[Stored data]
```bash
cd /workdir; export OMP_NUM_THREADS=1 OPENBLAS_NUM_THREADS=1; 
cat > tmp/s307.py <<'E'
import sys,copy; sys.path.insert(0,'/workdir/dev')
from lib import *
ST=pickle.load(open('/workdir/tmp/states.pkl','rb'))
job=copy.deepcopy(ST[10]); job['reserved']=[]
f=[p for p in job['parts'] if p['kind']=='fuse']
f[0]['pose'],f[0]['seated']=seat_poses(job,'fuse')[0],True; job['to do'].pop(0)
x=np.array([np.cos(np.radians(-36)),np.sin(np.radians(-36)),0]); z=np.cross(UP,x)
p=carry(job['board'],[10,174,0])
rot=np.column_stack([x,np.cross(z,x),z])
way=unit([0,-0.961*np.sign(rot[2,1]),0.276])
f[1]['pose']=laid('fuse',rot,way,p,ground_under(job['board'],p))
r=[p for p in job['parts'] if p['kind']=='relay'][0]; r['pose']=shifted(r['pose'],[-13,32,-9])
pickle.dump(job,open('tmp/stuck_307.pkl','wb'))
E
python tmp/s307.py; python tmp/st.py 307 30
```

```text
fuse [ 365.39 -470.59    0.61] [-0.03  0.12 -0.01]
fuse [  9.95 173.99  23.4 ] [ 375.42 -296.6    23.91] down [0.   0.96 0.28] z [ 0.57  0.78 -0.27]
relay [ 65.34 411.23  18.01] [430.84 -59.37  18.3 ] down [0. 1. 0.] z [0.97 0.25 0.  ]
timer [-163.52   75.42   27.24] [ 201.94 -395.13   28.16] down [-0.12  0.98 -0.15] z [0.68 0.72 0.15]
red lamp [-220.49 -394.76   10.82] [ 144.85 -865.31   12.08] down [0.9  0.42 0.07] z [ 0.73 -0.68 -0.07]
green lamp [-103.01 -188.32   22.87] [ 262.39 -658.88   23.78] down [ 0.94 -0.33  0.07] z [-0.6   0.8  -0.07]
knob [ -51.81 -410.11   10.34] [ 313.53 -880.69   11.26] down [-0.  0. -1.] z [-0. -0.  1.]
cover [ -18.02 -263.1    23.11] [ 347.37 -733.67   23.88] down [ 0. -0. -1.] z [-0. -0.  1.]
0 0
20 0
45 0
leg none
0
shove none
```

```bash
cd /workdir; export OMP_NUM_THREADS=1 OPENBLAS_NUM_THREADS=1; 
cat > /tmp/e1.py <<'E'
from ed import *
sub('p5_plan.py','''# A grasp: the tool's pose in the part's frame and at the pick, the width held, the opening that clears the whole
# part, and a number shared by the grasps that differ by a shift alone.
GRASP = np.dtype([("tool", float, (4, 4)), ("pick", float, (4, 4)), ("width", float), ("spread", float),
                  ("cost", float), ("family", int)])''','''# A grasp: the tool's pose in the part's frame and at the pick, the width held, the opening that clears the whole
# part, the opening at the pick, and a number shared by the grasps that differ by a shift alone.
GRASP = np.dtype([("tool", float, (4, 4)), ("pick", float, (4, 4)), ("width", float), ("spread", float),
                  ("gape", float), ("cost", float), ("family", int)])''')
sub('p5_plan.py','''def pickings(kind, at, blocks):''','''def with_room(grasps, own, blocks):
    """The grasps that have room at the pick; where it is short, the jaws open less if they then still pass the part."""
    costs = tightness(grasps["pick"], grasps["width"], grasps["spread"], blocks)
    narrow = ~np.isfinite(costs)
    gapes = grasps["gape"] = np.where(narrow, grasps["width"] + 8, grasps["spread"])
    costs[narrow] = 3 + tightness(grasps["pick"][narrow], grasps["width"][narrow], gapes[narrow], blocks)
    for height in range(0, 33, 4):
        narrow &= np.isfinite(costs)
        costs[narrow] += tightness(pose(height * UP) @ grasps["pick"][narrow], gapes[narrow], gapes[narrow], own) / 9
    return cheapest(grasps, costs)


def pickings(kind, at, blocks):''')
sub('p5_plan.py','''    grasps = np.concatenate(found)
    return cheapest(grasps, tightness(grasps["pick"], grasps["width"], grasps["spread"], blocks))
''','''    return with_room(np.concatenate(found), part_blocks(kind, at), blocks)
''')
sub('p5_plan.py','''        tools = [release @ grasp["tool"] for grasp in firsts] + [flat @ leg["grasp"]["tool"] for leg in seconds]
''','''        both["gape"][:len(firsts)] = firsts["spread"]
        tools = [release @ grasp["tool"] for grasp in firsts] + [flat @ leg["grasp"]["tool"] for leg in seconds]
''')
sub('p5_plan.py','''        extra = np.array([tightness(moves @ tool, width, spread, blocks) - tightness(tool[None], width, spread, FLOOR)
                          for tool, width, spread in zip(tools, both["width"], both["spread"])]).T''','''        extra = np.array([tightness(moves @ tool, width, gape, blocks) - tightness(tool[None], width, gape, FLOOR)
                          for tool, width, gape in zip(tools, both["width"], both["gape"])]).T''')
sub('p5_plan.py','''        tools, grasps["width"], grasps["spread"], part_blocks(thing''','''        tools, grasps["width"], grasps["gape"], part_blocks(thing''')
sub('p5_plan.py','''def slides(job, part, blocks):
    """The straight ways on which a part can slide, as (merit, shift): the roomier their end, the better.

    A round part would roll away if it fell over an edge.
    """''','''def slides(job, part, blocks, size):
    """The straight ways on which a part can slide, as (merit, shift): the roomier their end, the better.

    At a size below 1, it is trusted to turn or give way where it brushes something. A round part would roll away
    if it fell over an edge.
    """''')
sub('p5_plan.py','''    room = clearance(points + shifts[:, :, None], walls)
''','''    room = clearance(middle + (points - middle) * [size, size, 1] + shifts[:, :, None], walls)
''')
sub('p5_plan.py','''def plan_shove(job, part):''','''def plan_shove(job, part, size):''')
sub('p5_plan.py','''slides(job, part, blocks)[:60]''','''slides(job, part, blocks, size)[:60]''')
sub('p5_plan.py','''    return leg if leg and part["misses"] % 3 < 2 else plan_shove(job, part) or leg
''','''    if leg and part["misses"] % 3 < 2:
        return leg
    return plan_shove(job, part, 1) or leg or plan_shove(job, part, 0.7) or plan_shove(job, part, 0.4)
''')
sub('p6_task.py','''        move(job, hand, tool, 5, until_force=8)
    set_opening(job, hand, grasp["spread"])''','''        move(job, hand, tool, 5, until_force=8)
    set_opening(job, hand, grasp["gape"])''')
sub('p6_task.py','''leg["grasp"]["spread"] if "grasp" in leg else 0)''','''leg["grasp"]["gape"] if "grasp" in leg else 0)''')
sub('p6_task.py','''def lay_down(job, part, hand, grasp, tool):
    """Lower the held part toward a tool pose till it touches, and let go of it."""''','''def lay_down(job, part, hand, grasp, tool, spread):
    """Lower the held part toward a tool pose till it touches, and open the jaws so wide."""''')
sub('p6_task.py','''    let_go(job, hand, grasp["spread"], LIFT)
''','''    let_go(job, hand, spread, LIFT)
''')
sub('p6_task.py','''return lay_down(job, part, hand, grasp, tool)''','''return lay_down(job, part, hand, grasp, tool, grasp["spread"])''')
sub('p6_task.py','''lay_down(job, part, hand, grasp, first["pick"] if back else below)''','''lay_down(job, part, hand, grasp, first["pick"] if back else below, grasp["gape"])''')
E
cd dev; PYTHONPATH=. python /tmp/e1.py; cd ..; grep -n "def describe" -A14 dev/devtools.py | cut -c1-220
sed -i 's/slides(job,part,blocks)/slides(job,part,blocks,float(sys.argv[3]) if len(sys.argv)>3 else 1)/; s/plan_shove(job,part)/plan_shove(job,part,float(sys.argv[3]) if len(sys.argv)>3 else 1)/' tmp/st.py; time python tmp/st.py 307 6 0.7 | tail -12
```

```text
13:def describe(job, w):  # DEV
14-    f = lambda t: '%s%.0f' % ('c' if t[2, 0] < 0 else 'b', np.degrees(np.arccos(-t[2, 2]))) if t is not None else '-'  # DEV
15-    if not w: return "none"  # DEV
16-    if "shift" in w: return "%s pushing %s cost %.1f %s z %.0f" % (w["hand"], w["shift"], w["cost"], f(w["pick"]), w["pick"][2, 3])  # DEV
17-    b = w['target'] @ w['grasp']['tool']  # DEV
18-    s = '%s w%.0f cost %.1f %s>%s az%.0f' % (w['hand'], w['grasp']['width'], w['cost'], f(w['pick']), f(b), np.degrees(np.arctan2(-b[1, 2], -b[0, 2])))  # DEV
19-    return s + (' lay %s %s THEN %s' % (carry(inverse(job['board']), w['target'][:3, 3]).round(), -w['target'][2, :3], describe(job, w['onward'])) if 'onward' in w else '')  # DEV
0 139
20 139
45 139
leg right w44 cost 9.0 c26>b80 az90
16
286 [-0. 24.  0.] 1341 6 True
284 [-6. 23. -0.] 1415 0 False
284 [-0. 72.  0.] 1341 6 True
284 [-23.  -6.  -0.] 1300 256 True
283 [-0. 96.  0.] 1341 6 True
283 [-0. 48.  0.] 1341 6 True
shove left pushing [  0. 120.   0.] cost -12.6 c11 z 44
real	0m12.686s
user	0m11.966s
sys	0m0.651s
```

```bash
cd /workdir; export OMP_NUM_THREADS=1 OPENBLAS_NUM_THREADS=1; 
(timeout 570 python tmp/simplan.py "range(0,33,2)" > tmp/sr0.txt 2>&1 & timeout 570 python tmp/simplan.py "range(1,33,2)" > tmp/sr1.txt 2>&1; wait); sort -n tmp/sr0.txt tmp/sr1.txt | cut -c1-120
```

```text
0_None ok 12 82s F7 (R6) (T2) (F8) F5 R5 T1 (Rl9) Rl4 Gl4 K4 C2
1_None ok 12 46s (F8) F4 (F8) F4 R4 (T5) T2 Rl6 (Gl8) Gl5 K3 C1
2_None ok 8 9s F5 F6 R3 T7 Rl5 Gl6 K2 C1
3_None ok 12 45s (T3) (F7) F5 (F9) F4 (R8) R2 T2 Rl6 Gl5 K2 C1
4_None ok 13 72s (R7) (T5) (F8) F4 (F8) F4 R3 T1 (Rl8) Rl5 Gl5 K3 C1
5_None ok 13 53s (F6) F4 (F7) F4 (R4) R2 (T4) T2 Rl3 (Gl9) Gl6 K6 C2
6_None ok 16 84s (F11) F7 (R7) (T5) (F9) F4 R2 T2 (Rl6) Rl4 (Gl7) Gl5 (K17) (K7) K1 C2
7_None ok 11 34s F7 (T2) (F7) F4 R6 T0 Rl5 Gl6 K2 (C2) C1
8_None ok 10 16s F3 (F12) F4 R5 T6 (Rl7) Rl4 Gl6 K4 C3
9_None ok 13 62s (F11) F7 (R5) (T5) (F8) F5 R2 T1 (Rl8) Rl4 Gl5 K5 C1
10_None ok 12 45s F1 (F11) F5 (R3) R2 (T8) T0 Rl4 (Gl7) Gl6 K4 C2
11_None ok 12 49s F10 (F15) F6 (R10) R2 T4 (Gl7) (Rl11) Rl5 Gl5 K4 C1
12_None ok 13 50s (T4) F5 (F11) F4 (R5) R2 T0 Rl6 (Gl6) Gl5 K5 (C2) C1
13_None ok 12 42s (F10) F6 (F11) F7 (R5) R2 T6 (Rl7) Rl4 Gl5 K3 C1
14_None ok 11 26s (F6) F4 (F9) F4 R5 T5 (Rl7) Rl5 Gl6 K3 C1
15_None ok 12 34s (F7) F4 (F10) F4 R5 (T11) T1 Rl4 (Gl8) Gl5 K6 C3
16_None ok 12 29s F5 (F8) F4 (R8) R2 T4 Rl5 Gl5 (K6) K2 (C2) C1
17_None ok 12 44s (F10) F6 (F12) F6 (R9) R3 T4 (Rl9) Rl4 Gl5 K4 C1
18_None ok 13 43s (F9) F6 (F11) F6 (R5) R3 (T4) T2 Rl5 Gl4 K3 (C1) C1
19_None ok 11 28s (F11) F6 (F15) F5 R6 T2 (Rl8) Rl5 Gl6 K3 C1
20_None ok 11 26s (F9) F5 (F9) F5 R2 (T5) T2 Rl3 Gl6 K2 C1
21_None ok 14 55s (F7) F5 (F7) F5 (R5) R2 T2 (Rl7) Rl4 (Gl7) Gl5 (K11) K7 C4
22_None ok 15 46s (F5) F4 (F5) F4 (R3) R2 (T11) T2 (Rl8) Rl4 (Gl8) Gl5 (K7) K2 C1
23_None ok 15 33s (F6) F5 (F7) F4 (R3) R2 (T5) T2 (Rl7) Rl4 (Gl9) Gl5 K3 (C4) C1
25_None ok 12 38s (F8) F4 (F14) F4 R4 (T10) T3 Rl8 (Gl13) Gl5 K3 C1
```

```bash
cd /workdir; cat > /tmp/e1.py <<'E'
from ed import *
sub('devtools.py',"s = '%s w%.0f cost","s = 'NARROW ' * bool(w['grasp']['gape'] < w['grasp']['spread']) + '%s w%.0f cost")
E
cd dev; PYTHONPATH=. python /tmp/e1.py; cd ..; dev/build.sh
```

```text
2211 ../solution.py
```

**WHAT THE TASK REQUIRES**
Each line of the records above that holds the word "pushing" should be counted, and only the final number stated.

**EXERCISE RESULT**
2